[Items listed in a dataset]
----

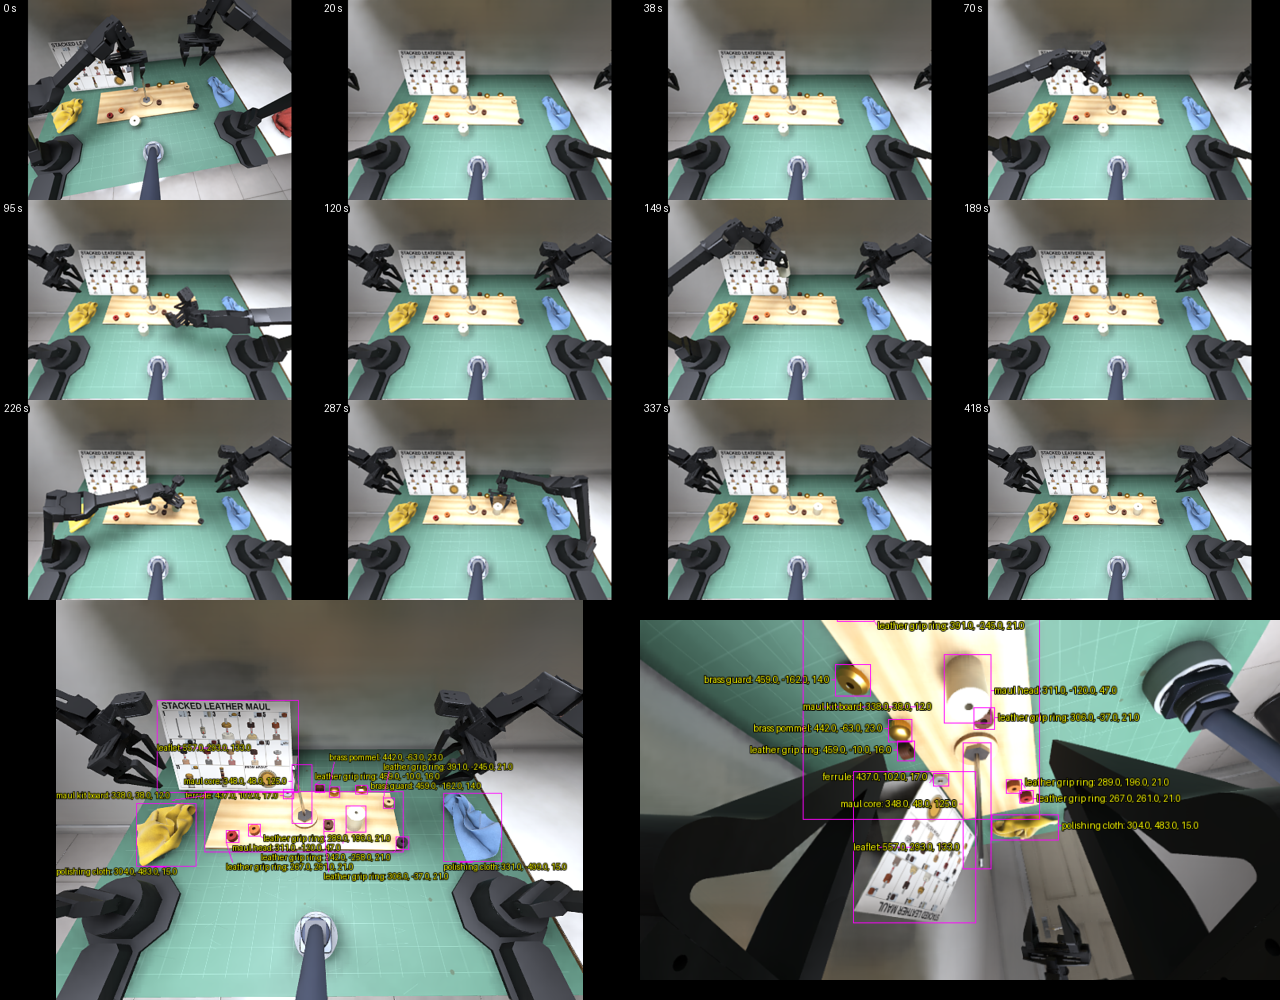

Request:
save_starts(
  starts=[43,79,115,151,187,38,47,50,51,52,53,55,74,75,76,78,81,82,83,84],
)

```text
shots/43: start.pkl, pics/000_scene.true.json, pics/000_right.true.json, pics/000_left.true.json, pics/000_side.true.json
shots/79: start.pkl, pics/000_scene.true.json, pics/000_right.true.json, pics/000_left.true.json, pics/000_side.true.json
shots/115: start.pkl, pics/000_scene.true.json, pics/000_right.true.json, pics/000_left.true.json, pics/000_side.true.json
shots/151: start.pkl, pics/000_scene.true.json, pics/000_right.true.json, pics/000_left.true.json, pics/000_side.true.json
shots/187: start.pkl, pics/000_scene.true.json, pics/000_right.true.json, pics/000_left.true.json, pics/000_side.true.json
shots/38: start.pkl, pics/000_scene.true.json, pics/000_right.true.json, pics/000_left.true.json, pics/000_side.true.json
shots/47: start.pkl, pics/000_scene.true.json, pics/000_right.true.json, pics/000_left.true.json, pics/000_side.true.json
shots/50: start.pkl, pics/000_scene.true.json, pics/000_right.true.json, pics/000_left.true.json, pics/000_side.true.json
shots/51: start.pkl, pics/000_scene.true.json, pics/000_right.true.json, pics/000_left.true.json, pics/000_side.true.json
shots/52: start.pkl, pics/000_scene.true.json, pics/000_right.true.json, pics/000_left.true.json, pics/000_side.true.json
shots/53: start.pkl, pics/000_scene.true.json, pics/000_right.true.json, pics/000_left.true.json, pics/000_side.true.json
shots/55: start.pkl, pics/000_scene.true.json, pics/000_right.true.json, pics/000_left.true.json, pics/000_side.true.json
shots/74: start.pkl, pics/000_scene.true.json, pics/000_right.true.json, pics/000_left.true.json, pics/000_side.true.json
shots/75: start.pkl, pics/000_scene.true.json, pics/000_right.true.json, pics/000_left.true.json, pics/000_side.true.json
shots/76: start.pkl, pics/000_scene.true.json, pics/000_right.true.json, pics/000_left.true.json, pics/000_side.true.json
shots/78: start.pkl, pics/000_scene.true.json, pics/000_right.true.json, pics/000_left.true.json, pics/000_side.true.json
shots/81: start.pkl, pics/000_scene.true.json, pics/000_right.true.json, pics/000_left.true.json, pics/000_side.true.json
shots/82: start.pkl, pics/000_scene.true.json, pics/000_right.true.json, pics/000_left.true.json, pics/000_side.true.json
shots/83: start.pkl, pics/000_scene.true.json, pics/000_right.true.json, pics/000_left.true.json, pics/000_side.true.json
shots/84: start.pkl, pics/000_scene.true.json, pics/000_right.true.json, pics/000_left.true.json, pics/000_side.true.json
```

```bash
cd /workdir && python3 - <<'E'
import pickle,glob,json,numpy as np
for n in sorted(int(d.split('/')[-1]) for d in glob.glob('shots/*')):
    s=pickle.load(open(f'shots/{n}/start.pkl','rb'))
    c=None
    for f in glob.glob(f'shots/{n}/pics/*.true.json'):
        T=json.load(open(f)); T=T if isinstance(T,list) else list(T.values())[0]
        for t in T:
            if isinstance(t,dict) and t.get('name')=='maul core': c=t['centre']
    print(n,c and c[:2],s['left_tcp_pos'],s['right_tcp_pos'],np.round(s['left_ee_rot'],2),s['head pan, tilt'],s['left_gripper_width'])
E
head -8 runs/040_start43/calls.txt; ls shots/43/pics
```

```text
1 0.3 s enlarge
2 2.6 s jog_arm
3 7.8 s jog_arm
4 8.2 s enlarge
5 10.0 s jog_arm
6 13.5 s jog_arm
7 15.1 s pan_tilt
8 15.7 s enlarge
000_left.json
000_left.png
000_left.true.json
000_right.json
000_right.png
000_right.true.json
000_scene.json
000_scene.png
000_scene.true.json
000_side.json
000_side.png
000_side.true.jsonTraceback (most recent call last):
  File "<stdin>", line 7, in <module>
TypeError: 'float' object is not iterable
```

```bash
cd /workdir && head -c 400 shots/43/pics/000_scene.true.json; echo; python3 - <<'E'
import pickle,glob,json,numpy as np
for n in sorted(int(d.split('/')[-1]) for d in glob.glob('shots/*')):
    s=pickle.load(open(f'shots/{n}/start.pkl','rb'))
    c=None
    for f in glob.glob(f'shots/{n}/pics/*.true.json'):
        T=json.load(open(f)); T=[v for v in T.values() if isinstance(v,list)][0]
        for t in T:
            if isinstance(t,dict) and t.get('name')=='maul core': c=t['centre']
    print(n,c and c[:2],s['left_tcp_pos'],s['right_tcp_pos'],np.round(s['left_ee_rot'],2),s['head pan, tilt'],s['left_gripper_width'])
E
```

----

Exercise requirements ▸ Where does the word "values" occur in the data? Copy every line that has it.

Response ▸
        T=json.load(open(f)); T=T if isinstance(T,list) else list(T.values())[0]
        T=json.load(open(f)); T=[v for v in T.values() if isinstance(v,list)][0]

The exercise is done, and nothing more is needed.